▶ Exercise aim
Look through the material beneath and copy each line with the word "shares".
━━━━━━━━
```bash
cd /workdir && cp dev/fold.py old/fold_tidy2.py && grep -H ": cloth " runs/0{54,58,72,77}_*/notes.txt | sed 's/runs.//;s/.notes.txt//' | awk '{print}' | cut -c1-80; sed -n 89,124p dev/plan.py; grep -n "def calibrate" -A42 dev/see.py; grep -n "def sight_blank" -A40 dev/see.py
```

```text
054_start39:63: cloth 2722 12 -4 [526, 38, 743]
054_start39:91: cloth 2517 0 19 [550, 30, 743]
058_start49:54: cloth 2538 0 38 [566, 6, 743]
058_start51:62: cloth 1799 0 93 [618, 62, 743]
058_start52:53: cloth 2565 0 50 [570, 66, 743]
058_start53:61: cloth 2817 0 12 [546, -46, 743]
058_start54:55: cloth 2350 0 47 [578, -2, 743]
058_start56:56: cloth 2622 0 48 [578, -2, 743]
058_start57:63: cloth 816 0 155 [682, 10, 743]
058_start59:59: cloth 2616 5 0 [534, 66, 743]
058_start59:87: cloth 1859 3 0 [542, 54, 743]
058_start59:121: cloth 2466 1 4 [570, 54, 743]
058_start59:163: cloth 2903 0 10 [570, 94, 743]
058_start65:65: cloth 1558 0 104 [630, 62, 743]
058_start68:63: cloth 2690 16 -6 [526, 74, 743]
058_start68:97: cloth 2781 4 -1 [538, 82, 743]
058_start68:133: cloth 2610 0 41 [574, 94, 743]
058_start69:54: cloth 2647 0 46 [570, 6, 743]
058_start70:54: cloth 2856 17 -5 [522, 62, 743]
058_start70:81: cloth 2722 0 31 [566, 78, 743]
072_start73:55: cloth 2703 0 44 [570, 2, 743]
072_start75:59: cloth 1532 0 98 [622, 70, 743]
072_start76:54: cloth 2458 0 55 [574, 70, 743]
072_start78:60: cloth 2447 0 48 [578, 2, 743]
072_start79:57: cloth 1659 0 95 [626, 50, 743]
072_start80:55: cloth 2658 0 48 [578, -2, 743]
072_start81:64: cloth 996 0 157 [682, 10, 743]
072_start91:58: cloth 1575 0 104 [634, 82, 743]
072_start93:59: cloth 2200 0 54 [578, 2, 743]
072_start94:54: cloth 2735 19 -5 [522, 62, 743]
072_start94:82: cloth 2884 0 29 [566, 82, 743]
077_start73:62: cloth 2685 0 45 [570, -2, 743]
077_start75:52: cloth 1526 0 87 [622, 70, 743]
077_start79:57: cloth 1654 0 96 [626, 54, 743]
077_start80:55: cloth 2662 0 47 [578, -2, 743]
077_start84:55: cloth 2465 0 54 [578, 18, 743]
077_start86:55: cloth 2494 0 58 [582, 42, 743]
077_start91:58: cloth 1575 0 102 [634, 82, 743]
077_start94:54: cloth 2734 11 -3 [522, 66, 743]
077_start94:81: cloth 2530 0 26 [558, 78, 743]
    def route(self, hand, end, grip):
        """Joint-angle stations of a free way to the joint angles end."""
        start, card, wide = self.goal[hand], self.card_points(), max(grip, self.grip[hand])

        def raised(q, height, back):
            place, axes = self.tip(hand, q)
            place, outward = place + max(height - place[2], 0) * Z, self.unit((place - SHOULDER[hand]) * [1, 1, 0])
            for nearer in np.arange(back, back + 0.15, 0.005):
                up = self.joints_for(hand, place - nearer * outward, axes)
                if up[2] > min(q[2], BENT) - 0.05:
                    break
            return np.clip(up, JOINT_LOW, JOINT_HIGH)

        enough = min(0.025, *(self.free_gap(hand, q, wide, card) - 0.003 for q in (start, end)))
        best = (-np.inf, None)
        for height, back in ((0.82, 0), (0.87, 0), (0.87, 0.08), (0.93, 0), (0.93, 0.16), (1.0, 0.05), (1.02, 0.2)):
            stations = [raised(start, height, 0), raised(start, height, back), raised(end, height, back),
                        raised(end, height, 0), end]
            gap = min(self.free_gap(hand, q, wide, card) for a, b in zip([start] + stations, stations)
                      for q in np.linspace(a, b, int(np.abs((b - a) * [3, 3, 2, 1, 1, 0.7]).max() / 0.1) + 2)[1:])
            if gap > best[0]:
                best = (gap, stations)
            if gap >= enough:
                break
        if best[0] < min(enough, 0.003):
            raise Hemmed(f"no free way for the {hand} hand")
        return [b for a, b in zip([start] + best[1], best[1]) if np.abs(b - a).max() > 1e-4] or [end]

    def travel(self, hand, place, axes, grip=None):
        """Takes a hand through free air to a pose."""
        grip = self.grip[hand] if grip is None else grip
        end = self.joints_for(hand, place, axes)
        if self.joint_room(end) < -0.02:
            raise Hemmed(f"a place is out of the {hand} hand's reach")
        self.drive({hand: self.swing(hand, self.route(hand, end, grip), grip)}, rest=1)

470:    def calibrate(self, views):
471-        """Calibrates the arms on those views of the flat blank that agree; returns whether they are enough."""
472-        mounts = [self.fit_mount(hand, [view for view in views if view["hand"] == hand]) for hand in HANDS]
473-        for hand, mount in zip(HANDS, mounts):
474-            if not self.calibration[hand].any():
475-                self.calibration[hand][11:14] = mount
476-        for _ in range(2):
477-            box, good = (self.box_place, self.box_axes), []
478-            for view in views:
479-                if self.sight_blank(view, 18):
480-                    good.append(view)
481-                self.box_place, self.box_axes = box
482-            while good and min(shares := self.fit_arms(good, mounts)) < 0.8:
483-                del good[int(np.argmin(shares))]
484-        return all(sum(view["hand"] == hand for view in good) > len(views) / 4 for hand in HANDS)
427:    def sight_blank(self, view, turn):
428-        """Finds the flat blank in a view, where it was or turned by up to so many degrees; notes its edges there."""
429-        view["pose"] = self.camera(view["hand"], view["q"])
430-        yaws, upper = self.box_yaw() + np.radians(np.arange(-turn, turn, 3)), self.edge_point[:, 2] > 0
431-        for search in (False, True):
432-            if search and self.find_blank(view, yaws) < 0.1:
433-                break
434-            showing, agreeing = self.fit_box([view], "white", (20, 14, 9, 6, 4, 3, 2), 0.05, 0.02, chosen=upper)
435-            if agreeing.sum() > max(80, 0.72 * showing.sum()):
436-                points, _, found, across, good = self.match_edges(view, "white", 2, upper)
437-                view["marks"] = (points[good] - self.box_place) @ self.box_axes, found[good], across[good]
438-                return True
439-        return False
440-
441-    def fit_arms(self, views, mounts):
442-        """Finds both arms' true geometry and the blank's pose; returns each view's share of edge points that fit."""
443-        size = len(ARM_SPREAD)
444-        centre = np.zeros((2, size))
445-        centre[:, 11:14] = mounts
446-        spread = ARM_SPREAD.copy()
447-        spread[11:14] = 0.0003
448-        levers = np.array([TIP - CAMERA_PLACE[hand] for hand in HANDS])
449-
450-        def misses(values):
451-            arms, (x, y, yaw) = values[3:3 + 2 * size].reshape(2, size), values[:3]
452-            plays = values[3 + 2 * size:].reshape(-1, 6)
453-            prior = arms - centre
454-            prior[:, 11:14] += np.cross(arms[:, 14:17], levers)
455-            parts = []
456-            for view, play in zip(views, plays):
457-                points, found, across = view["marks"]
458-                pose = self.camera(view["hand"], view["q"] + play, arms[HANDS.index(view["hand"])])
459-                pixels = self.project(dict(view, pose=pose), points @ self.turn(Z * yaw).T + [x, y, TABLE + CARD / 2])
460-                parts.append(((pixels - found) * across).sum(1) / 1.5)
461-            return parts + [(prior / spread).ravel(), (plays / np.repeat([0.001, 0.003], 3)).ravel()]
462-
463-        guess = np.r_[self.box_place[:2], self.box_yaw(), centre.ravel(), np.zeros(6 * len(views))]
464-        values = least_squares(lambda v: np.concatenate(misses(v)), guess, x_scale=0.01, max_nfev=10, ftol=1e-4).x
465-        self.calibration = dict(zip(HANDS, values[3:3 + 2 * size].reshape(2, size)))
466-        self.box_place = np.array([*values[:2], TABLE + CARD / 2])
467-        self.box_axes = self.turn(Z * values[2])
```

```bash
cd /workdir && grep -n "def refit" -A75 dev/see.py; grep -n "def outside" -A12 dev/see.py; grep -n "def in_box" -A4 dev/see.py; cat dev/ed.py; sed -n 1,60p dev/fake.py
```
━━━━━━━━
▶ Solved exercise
482-            while good and min(shares := self.fit_arms(good, mounts)) < 0.8:
483-                del good[int(np.argmin(shares))]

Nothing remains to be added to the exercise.